A Crucial Test for Lula

The Landless Workers’ Movement aims to remind the Brazilian president that its needs remain—and that they are not necessarily compatible with the desires of agribusiness.

An MST occupation in São João do Piauí-PI (MST/Elias, unknown date)

“When the state military police kill squatters, the President sometimes sends investigators,” Diana Jean Schemo reported a quarter century ago in the New York Times, “but eventually they go home. And the killers are almost never punished.” Schemo was in Brazil covering the struggle for land reform, a process guaranteed in the 1988 Constitution, which had been drafted after the end of the military dictatorship. President Fernando Henrique Cardoso, a former left-wing academic who came to embody the neoliberal turn of the 1990s, supported distributing vast tracts of private, unproductive land to peasants. The issue became more salient after nineteen rural workers associated with the Landless Workers’ Movement (Movimento dos Trabalhadores Rurais Sem Terra, or MST) were massacred in the northern state of Pará early in his administration. According to political scientist Gabriel Ondetti, the Cardoso government provided settlements for more families than all previous Brazilian presidents combined. Still, Schemo noted, “the process is often derailed by local judges and the military police.” Entrenched power stood in the way. The situation today, though less violent, remains highly contentious. The desire for land among those who have none is often matched by the voracious appetite of those who already own land yet want more.

Founded during Brazil’s transition to democracy in 1984, the MST has since become one of the largest social movements in the country and a model for land rights activists worldwide. Demanding that the government act on the promises of the new Constitution, the MST occupies and farms large landed estates. They have very often succeeded at forming sophisticated family-based agricultural enterprises on land its members determined was not fulfilling any social function. In practice, this means that the property was either degrading the environment in some way, exploiting workers, or simply going unused. By occupying territory meeting one or more of those criteria, the MST puts pressure on the National Institute of Colonization and Agrarian Reform, the government agency charged with carrying out agrarian reform in Latin America’s largest nation, to accelerate the expropriation and redistribution of land.

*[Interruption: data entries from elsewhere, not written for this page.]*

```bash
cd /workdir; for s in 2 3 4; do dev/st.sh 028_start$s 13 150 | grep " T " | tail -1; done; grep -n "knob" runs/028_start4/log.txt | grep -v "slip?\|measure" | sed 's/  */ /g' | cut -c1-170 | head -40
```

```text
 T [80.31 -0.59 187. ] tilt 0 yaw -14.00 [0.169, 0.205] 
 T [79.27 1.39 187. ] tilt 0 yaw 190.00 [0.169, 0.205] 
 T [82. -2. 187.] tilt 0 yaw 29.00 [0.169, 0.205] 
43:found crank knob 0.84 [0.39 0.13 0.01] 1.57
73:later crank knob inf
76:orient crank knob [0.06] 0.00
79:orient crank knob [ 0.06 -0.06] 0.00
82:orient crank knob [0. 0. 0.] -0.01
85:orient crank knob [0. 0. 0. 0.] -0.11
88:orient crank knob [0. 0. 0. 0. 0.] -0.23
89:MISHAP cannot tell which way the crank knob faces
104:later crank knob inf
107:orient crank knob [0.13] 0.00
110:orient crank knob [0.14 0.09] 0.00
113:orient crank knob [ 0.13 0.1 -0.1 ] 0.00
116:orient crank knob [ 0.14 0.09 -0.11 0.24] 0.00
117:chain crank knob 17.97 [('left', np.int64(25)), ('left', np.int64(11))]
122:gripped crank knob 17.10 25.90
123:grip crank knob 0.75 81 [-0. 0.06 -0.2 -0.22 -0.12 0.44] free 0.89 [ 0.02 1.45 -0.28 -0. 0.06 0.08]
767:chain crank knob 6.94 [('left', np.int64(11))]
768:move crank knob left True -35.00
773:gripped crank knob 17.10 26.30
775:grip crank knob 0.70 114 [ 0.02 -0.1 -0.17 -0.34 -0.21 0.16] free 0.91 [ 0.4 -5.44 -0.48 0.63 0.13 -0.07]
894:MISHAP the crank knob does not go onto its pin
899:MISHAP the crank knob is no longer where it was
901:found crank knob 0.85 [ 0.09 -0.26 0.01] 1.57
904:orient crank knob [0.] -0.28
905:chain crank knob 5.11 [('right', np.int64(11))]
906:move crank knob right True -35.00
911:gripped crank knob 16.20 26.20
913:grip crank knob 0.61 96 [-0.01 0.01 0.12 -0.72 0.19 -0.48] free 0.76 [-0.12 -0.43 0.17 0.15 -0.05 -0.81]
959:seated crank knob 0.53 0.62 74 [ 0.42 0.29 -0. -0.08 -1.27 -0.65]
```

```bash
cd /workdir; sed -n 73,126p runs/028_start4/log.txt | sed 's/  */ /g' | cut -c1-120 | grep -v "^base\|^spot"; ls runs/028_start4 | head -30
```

As of last year, the MST comprised some 450,000 legally settled families, along with 90,000 families informally camped out across Brazil waiting for the often slow process of redistribution to kick in. A recent New York Times piece put the movement’s total membership at around 2 million. According to BrasildeFato, these families operate 1,900 community associations, 160 cooperatives, and 120 agro-industries. Famously, the MST is the largest producer of organic rice in Latin America.

When former metalworker and union leader Luiz Inácio Lula da Silva steered his Workers’ Party (PT) to power in 2002, the MST for the first time could count on a vocal ally in the presidency. Lula’s first stint in office brought to the fore the dilemma he faces today, early in his third term: whether to prioritize the interests of large-scale agribusiness geared primarily toward export markets—a segment of the economy that has only grown in importance over the past two decades—or the demands of the MST and other advocates of far-reaching agrarian reform. Lula likely cannot satisfy both. And with Big Ag serving as a pillar of reaction in recent years, there is more at stake in this delicate moment than the fate of disputed territory.

Given his left-wing background and his praise for the MST on the campaign trail, many assumed Lula would support the movement when he first took office. Yet compared to his market-friendly predecessor, sociologist Wendy Wolford wrote in 2010, “Lula came under much greater pressure from the international financial and business community, which expressed its concern that Lula might prejudice international agribusiness interests by supporting the landless movements and conducting agrarian reform.” The prospect of capital flight followed by the devaluation of Brazil’s currency and the likely return of inflation hung over Lula’s head early on. He mostly assuaged the concerns of the market by governing as a moderate. He delivered real material gains to poor and working-class Brazilians through a host of innovative social programs, but his approach to land reform was more conservative. Hundreds of thousands of families received their own plots of land, but activists in the MST and beyond complained about the pace of reform and pointed out that some settlements were located in remote and less fertile areas.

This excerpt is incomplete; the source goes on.